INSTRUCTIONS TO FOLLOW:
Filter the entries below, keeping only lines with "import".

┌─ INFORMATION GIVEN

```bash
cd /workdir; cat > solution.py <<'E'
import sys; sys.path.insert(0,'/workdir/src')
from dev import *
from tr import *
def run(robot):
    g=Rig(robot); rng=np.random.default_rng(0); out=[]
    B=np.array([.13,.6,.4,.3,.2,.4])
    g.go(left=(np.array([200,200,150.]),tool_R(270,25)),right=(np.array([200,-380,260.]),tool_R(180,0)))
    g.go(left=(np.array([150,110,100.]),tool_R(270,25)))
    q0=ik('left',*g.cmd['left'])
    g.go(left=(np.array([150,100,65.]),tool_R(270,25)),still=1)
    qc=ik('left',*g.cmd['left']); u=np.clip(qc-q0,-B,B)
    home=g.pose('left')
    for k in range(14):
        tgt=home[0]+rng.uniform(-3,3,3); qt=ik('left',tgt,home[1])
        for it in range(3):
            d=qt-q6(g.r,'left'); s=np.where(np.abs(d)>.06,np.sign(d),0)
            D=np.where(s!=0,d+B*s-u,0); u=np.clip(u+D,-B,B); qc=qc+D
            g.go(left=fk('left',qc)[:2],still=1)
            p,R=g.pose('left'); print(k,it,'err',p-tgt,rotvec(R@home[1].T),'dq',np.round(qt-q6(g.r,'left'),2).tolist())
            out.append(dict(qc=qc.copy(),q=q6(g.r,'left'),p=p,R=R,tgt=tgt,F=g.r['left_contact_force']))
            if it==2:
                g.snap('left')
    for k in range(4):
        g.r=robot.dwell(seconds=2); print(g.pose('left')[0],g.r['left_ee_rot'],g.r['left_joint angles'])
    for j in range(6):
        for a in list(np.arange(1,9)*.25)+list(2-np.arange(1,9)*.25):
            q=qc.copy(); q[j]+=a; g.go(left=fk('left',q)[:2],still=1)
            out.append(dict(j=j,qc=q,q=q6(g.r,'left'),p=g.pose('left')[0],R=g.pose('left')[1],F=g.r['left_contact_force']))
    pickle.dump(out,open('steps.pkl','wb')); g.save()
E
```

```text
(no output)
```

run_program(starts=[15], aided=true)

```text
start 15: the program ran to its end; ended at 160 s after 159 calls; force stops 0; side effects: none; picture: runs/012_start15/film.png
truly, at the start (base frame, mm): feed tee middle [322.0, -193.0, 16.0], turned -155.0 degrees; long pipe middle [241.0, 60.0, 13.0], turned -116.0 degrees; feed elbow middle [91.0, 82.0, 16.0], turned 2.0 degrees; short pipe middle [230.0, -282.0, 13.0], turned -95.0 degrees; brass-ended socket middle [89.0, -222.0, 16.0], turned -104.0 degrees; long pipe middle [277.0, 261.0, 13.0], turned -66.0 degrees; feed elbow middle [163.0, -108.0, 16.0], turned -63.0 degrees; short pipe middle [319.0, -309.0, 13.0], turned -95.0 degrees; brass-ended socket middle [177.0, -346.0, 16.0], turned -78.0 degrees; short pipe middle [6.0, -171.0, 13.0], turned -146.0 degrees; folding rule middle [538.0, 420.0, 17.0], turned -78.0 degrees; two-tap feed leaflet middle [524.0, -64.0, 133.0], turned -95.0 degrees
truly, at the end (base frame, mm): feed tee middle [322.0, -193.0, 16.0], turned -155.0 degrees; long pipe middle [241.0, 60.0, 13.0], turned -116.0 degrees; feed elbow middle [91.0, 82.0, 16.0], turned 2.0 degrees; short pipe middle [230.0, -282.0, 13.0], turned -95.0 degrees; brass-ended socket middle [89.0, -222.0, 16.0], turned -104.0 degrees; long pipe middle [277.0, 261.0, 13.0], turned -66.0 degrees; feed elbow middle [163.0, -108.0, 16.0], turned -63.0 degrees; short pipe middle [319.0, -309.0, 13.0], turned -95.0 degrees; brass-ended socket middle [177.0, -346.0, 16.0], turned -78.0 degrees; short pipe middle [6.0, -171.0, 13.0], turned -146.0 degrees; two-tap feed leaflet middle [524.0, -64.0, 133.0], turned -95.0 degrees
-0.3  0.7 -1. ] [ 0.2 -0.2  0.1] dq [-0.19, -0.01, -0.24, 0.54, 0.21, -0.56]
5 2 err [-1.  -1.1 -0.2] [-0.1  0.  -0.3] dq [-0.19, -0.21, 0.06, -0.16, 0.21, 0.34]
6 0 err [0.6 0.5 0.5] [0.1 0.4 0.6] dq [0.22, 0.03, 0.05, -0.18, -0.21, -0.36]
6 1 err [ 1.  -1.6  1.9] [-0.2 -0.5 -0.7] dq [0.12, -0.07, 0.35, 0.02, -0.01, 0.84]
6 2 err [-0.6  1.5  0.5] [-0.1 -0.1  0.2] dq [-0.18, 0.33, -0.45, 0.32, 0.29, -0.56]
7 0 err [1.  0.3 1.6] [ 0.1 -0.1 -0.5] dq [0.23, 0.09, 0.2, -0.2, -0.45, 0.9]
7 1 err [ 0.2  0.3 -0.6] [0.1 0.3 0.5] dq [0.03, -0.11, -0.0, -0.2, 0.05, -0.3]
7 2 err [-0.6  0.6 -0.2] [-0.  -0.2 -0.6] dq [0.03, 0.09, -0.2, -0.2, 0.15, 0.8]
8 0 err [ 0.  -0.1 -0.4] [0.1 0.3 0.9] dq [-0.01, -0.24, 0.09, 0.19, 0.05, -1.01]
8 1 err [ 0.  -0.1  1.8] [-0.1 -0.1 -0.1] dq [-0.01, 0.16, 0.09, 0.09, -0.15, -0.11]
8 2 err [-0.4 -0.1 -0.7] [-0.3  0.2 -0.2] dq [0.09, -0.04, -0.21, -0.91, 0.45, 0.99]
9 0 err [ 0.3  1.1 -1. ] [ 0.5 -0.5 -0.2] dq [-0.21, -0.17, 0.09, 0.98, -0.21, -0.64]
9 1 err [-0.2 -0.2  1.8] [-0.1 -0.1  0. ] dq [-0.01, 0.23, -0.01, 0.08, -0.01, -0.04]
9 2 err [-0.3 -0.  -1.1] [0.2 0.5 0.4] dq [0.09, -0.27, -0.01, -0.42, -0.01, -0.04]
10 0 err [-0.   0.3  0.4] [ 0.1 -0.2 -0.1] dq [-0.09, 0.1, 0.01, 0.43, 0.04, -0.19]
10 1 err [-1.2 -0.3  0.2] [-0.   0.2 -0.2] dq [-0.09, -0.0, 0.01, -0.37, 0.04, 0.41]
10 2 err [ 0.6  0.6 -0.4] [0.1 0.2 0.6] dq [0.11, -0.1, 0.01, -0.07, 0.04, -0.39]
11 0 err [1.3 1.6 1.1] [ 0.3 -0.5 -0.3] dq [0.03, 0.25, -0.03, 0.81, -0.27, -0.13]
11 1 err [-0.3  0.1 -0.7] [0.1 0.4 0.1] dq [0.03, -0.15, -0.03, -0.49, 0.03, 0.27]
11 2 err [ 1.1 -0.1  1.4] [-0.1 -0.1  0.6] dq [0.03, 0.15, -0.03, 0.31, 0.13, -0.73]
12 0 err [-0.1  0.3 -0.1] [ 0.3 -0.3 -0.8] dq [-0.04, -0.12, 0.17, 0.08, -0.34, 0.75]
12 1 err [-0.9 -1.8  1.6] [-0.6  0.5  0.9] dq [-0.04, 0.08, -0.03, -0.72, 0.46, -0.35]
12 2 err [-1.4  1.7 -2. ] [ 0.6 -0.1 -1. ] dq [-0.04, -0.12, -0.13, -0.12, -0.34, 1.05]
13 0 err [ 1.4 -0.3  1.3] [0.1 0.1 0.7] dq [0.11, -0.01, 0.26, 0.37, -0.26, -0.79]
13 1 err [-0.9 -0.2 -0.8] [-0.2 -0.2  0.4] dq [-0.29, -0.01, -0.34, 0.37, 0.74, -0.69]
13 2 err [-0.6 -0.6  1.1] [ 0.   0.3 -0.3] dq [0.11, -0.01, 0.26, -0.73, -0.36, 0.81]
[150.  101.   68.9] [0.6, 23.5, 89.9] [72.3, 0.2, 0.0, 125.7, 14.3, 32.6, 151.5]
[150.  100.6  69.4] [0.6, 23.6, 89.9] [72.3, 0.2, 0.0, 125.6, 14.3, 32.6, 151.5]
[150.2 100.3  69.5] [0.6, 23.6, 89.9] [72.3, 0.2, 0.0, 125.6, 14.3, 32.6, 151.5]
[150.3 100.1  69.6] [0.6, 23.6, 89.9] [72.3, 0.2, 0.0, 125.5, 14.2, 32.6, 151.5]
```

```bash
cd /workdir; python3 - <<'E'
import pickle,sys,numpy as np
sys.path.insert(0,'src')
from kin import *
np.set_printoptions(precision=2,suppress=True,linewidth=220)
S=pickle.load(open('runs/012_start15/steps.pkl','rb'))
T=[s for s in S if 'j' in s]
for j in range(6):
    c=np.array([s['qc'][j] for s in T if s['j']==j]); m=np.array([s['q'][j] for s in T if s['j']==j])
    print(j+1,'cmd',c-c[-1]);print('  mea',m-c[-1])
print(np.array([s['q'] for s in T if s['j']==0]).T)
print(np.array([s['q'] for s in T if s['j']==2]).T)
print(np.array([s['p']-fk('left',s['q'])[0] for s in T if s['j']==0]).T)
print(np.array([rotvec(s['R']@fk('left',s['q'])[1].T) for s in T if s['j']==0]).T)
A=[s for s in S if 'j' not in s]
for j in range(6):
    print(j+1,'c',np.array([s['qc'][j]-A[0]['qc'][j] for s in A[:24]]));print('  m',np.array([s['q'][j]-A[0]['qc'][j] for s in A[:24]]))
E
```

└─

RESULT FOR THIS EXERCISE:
import sys; sys.path.insert(0,'/workdir/src')
from dev import *
from tr import *
import pickle,sys,numpy as np
from kin import *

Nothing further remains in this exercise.